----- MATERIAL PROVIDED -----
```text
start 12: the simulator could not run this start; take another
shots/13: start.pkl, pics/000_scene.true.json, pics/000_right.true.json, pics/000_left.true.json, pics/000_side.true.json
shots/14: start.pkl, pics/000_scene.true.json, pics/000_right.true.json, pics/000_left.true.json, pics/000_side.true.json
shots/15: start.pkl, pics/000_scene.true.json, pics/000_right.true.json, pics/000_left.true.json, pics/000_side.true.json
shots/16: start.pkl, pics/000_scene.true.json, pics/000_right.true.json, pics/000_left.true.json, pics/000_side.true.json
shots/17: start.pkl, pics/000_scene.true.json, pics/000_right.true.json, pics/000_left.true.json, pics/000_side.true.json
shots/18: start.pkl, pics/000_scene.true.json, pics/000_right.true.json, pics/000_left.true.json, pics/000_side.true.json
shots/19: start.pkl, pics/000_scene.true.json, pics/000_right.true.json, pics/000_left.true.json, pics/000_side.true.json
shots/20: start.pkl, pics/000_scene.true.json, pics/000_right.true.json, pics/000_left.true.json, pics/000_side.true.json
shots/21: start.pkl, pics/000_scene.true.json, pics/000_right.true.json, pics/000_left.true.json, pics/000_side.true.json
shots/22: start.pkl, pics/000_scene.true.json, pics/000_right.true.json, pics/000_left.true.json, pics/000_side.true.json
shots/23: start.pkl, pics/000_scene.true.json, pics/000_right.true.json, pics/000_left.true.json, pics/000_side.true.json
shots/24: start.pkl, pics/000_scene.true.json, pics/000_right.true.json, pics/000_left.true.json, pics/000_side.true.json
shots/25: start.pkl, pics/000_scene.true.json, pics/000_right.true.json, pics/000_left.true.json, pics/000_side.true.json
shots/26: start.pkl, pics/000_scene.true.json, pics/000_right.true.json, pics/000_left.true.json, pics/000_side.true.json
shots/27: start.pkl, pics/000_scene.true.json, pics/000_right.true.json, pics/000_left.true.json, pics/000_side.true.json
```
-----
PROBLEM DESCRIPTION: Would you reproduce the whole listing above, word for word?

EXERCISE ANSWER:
```text
start 12: the simulator could not run this start; take another
shots/13: start.pkl, pics/000_scene.true.json, pics/000_right.true.json, pics/000_left.true.json, pics/000_side.true.json
shots/14: start.pkl, pics/000_scene.true.json, pics/000_right.true.json, pics/000_left.true.json, pics/000_side.true.json
shots/15: start.pkl, pics/000_scene.true.json, pics/000_right.true.json, pics/000_left.true.json, pics/000_side.true.json
shots/16: start.pkl, pics/000_scene.true.json, pics/000_right.true.json, pics/000_left.true.json, pics/000_side.true.json
shots/17: start.pkl, pics/000_scene.true.json, pics/000_right.true.json, pics/000_left.true.json, pics/000_side.true.json
shots/18: start.pkl, pics/000_scene.true.json, pics/000_right.true.json, pics/000_left.true.json, pics/000_side.true.json
shots/19: start.pkl, pics/000_scene.true.json, pics/000_right.true.json, pics/000_left.true.json, pics/000_side.true.json
shots/20: start.pkl, pics/000_scene.true.json, pics/000_right.true.json, pics/000_left.true.json, pics/000_side.true.json
shots/21: start.pkl, pics/000_scene.true.json, pics/000_right.true.json, pics/000_left.true.json, pics/000_side.true.json
shots/22: start.pkl, pics/000_scene.true.json, pics/000_right.true.json, pics/000_left.true.json, pics/000_side.true.json
shots/23: start.pkl, pics/000_scene.true.json, pics/000_right.true.json, pics/000_left.true.json, pics/000_side.true.json
shots/24: start.pkl, pics/000_scene.true.json, pics/000_right.true.json, pics/000_left.true.json, pics/000_side.true.json
shots/25: start.pkl, pics/000_scene.true.json, pics/000_right.true.json, pics/000_left.true.json, pics/000_side.true.json
shots/26: start.pkl, pics/000_scene.true.json, pics/000_right.true.json, pics/000_left.true.json, pics/000_side.true.json
shots/27: start.pkl, pics/000_scene.true.json, pics/000_right.true.json, pics/000_left.true.json, pics/000_side.true.json
```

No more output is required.